This key from the Chicago, Milwaukee & St. Paul Railroad dates from the 1920s or earlier. Made by Loeffelholz, it would be right at home with a Milwaukee Road collector, filling a spot in the long history of one of America's most famous midwestern railroads before it embarked on an expansion to the Pacific Ocean.
CONDITION is interesting - it does appear to have been used, but shows very few signs. It could be called "almost New Old Stock," likely having been made near the end of service. You can see very light barrel striations mostly on the side with the maker mark. The bit edges and barrel end are not sharp so it would appear to have been used for a short time, hence much of the barrel striation would have been worn off. It displays very well with CM&STPRR stamped in block letters taking up one entire side of the bow.
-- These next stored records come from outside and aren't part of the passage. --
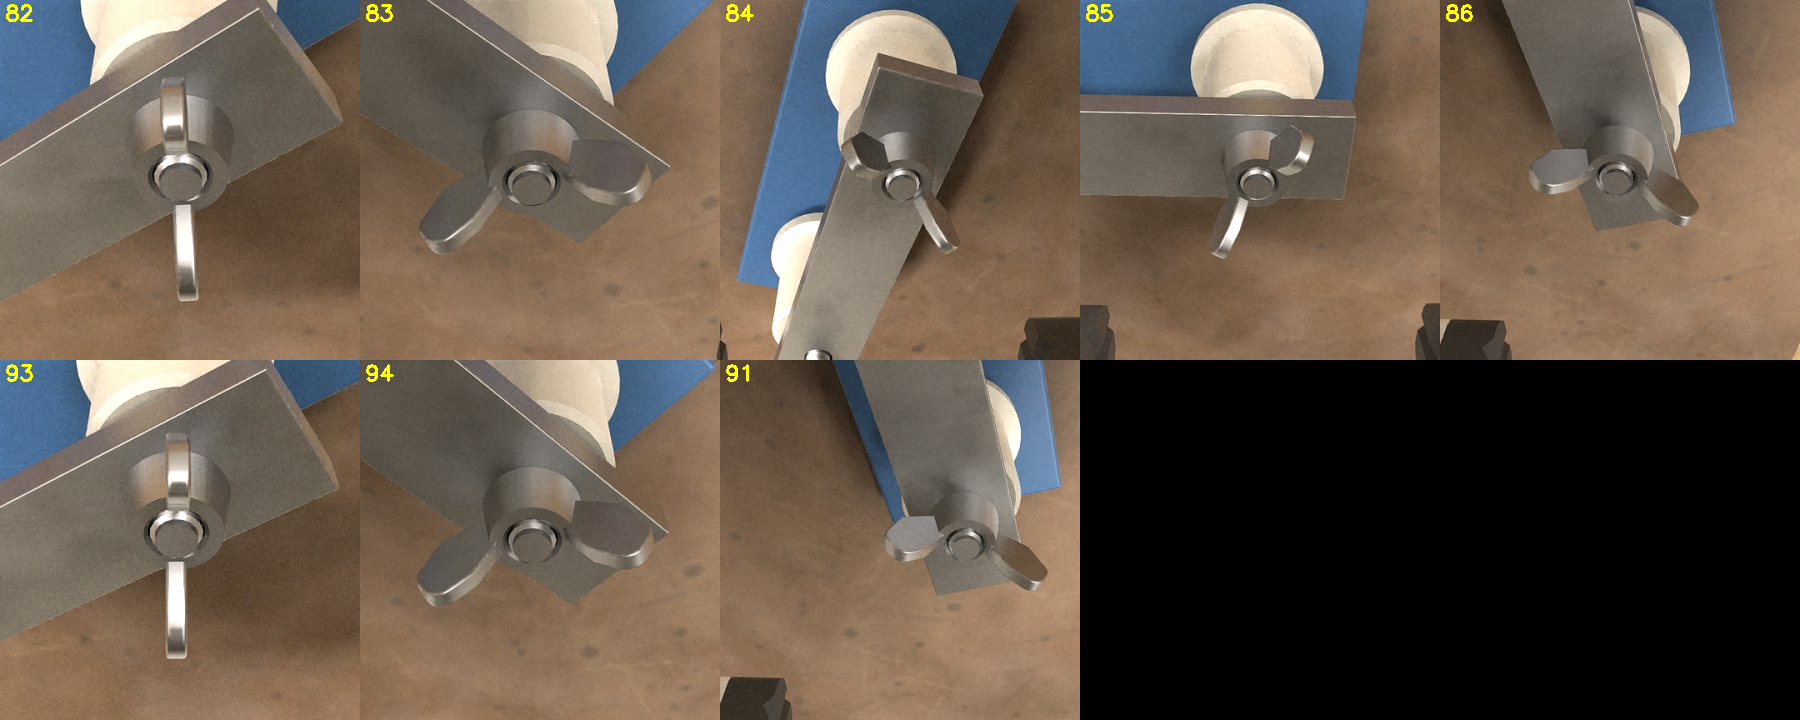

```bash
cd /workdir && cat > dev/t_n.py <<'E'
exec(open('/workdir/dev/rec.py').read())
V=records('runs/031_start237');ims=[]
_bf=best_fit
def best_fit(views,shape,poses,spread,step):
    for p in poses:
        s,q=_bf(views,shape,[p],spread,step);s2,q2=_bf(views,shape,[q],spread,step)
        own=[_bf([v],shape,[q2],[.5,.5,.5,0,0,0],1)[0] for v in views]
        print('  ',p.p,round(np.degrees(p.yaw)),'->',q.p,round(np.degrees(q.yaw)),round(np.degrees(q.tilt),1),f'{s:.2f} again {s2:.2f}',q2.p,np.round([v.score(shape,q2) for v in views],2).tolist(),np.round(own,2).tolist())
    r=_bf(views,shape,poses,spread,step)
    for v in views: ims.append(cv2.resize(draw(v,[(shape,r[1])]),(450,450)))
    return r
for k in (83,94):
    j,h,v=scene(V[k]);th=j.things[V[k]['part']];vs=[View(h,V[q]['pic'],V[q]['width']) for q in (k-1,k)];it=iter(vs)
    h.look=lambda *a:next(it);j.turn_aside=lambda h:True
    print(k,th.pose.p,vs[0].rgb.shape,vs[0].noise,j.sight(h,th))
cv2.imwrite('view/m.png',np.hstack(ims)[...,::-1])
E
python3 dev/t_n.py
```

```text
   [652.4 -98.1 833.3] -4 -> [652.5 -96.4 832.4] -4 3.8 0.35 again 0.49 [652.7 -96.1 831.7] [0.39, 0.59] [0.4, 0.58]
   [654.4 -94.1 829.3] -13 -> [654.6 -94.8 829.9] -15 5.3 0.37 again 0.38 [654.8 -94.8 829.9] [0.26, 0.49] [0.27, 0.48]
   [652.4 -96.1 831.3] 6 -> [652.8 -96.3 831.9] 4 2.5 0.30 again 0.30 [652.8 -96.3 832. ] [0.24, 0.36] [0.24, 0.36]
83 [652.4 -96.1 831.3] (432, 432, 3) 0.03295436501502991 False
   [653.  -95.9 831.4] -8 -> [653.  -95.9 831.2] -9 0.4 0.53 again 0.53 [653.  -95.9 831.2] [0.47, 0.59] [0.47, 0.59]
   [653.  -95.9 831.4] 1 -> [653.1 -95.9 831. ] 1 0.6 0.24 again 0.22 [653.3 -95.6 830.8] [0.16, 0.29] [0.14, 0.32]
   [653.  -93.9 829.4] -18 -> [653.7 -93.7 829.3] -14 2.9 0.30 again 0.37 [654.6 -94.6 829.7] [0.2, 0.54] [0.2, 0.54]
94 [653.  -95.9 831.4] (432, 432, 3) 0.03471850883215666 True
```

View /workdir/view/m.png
Color is a very attractive deep gold, with NO metal damage anywhere.
BACKGROUND: The CM&StP arose from its earliest beginning in 1847, when the Milwaukee & Waukesha Railroad was incorporated in Wisconsin, with a goal of linking the developing Lake Michigan port city of Milwaukee with the Mississippi River. Not long after a successful incorporation, the M&W changed its name to the Milwaukee & Mississippi Railroad in 1850. It would be driven into receivership by the nationwide financial panic of 1857. Following numerous mergers, takeovers and acquisitions along with successfully obtaining land grants that would be critical to future success, the railroad emerged as the Milwaukee & St. Paul. Thanks in part to input from wealthy investors, in 1874, the name was changed to Chicago, Milwaukee, & St. Paul and success ensued. By 1887, the railroad had lines running through Wisconsin, Minnesota, Iowa, South Dakota, and the Upper Peninsula of Michigan. Its corporate headquarters were moved from Milwaukee to the Rand McNally Building in Chicago, America's first all-steel framed skyscraper, in 1889 and 1890.
Lofty goals would prove the CM&StP's undoing. A planned Pacific Extension, including subsequent electrification, cost the Milwaukee Road $257 million, over four times an original estimate of $60 million. To meet this cost, the Milwaukee sold bonds, which began coming due in the 1920s. Traffic never met projections, and by the early 1920s, the railroad was in serious financial condition, exacerbated by the railroad's purchase of several heavily-indebted railroads in Indiana. The company declared bankruptcy in 1925, ending the CM&StP when it reorganized as the Chicago, Milwaukee, St. Paul & Pacific Railroad in 1928.